2. Gradus is greeted by an elderly footman in green who comes
out from "a green side door" and leads him away into the music room of
Lavender's Villa Libitina.
In "Ada": When Van and Ada begin to explore
the attic in Ardis, they feel spurred on by an obscure
premonition of a hidden pattern that joins them (physically). After
a synesthetic visitation, when Ada hears Van say "Far enough, fair
enough" and sees the uttered words as a verse in violet letters changing
into orange, we reach an intriguing reference, inside brackets, almost
like an after-thought: "(Van was already unlocking the door
— the green door against which they were to bang so often with boneless fists in
their later separate dreams.)"
In "Lolita," after Lo's
hospitalization which had separated her and HH for the first time
in two years, HH begins to muse about "the development of a theme — that it
had the same taste and tone as the series of linked impressions which had
puzzled and tormented me during our journey." In his case, scents and colors
yielded an intuition about a secret lover who might have been prowling
around them. In the early morning hours ( an a reference to goddess Aurora and
to lavender!) HH returns to the hospital ( a dungeon where a mysterious "serum"
(sparrow's sperm or dugong's dung) is administered to Lolita. He starts
"knocking upon its green doors."
In one of VN's short-stories (not those
I ennumerated before, but "The Assistant Producer", ch.5), an even more
promising "green door" is mentioned in relation to General Fedchenko's abduction
(he was frisked through it and was never seen again) We learn that this
report was untrue: "... an optical trick. There is no green
door, but only a gray one, which no human strength can burst open."

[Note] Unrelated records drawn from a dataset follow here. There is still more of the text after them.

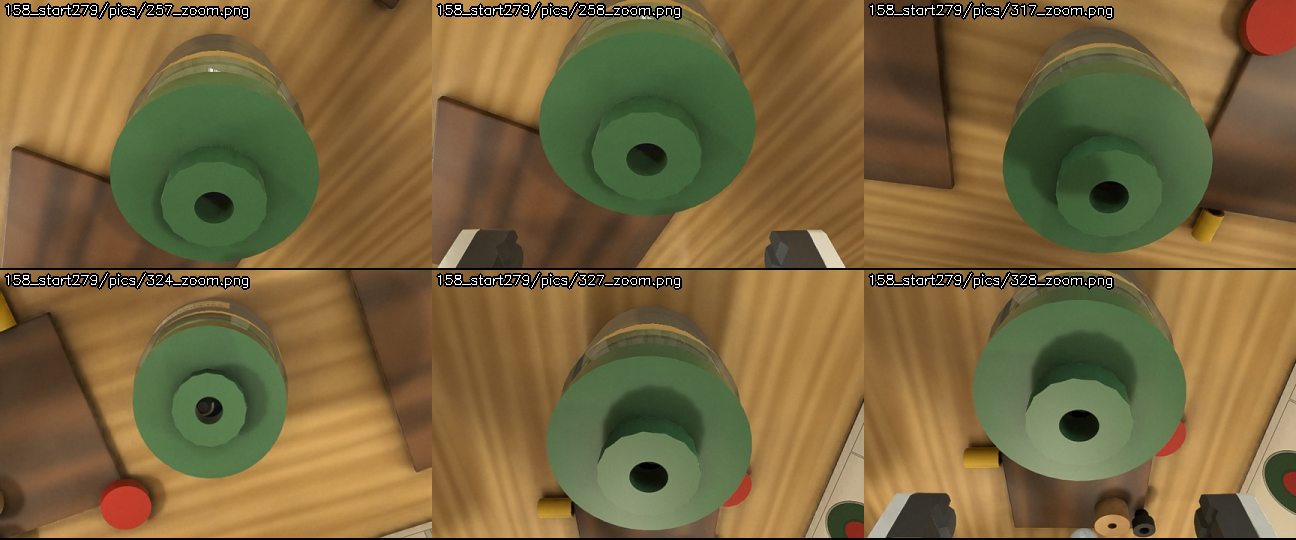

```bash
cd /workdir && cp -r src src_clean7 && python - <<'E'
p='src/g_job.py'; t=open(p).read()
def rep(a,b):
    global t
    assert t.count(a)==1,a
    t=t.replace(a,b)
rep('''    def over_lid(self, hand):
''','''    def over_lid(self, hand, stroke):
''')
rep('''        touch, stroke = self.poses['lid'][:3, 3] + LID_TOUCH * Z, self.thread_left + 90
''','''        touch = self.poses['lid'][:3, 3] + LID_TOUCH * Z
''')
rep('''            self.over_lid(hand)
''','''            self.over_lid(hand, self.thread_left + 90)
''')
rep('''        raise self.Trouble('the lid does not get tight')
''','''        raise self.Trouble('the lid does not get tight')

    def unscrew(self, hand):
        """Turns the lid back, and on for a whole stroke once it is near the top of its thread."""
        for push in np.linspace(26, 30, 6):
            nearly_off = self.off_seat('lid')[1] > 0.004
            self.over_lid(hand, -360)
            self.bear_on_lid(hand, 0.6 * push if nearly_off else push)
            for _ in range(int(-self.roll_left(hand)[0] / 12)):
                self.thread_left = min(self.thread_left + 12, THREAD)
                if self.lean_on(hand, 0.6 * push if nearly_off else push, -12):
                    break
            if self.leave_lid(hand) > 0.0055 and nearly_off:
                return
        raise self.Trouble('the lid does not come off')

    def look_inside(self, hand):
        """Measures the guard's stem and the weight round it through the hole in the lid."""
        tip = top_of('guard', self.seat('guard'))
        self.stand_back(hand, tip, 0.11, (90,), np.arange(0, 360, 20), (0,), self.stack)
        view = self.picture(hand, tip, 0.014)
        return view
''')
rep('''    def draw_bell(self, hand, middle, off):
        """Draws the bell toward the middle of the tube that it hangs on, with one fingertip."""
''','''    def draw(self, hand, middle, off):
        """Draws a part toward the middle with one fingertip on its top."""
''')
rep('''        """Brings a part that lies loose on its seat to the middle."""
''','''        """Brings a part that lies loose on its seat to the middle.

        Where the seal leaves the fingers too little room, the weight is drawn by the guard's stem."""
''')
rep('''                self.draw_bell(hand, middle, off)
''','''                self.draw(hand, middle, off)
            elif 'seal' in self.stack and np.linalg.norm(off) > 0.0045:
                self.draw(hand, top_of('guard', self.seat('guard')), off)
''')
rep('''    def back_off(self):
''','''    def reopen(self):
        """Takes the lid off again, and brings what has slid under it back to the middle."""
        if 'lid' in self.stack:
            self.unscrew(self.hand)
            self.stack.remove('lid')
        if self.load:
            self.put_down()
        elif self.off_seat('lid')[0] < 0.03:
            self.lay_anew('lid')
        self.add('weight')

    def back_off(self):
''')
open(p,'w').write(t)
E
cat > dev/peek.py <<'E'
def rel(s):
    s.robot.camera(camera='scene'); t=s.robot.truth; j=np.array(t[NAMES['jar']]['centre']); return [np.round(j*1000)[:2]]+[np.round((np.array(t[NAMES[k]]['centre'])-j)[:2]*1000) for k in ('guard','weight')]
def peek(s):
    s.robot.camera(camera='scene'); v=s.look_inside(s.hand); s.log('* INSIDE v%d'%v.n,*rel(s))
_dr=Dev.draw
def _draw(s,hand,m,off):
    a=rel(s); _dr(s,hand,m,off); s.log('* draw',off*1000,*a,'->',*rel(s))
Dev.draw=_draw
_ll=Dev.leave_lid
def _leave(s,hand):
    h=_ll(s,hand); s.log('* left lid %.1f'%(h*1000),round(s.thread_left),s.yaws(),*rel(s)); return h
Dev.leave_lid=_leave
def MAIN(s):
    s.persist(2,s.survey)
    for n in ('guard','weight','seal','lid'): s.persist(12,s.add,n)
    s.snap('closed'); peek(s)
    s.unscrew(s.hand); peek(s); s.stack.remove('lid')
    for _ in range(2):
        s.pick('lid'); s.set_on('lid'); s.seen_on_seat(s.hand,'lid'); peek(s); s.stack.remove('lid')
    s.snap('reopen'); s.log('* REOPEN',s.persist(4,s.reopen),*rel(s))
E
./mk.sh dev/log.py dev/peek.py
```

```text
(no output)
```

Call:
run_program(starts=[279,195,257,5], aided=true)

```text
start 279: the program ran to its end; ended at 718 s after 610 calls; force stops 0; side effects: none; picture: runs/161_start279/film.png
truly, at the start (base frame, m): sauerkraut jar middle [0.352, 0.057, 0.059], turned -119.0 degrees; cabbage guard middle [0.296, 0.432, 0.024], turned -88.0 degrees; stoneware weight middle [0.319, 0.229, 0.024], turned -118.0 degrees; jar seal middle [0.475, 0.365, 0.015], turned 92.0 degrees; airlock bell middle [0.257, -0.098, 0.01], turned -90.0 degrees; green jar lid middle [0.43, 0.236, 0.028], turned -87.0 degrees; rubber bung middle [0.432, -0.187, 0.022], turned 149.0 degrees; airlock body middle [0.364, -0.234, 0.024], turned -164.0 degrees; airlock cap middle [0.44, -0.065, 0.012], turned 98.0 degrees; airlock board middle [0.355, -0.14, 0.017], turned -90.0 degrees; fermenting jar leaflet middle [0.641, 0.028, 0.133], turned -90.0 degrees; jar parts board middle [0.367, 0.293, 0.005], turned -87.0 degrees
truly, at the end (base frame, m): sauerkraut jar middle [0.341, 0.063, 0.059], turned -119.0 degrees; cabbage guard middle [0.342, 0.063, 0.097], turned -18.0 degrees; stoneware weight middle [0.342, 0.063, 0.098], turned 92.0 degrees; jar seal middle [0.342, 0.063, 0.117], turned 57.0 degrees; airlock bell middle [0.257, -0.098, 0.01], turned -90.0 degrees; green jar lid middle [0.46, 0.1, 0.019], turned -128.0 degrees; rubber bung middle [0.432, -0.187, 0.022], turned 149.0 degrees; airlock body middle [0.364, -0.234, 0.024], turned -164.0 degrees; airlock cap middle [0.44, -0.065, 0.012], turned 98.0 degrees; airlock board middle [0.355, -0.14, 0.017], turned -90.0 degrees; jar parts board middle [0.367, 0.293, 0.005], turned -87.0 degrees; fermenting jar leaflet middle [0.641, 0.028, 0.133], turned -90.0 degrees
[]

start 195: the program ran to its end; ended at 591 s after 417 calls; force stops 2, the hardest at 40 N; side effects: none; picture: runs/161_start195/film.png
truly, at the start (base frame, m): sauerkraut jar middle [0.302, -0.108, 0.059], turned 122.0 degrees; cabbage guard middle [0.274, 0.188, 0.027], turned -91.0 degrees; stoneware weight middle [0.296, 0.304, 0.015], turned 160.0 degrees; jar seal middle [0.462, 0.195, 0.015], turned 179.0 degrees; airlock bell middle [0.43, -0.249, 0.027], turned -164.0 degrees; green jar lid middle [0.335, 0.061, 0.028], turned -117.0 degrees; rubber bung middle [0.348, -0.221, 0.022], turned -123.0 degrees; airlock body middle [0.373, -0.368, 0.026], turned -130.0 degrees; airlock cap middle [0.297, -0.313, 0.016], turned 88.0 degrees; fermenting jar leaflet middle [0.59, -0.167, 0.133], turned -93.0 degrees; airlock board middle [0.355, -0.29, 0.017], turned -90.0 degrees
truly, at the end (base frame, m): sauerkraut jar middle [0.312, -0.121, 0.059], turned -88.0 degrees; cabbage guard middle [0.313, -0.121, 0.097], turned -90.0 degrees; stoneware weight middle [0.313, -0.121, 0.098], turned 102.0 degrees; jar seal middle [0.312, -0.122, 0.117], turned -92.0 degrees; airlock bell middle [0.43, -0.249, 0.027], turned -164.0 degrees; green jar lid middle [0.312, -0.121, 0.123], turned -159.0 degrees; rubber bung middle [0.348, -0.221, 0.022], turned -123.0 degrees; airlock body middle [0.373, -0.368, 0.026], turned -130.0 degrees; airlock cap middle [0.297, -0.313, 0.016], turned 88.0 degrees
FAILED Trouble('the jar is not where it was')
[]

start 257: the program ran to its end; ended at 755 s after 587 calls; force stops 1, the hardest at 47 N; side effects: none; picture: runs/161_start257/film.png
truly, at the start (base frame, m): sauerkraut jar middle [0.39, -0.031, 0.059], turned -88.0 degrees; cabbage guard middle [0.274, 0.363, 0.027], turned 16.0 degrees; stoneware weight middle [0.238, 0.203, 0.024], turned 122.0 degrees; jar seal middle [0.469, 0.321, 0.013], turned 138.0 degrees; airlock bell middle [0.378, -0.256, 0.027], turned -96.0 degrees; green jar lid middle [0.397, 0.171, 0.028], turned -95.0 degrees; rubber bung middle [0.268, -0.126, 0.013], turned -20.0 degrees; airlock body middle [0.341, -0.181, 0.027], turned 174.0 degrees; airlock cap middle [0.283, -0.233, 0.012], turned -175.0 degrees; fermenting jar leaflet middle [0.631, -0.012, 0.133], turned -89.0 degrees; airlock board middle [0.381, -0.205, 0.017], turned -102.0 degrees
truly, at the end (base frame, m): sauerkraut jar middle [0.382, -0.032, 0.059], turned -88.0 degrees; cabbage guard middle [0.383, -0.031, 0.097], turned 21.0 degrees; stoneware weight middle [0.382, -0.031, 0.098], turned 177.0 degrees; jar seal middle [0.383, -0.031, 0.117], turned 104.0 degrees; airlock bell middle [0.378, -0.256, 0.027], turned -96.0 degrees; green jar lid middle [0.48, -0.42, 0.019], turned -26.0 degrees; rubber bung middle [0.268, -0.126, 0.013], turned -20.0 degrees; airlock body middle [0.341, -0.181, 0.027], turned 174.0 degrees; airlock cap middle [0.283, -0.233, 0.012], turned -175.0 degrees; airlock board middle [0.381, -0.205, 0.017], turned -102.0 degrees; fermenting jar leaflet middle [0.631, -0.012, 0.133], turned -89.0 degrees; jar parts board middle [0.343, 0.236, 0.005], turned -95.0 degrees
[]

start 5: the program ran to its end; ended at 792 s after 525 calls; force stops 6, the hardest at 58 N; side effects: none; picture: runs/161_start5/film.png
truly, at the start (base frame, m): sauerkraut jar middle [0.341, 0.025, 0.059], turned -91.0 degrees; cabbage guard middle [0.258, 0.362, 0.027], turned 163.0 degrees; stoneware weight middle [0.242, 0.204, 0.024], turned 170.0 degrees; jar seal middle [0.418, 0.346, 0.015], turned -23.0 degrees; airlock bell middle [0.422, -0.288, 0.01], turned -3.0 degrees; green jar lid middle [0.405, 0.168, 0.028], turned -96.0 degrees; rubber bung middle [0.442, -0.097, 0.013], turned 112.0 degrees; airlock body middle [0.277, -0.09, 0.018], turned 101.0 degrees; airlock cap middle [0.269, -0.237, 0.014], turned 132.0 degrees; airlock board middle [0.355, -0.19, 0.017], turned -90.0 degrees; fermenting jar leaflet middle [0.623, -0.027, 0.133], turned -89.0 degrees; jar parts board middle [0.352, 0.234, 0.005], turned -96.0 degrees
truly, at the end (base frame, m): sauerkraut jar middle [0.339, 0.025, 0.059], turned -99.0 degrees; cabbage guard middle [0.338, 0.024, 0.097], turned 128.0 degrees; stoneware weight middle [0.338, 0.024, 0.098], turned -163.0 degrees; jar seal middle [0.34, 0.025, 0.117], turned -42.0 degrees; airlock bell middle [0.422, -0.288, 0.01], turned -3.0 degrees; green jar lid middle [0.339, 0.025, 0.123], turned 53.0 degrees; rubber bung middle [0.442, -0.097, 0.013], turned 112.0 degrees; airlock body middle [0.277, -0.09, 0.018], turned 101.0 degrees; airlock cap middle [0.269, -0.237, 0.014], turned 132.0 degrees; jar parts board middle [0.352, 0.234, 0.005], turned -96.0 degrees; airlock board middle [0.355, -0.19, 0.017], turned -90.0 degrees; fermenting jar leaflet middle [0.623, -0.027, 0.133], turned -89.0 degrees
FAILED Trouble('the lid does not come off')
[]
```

Not one of these examples suggest any opening into another world or
a lost paradise glimpsed in childhood (except, perhaps, in the
sentence from "Ada"). Events in "A Visit to the Museum" are equally
nightmarish. The link with a theatrical scene, gender issues and a violent
death is often clear (confirming the elements found in B.Boyd's article and
in Jim Twiggs excellent connections). Another important element seems
to be color (synesthesia: lavender,violet, orange, green, gray), distance
("far far away") and guilt feelings.
There's a whole avenue of half-revealed elements to explore, should they be
novel (it seldom is!). I haven't really stopped to examine the items, and I may
not find the time for it in the future. Having brought up H.G.Wells' "green
door" was an accidental find,a whimsical association to an emotional
climate of loss and longing, which I thought would be interesting to
share with the efficient List.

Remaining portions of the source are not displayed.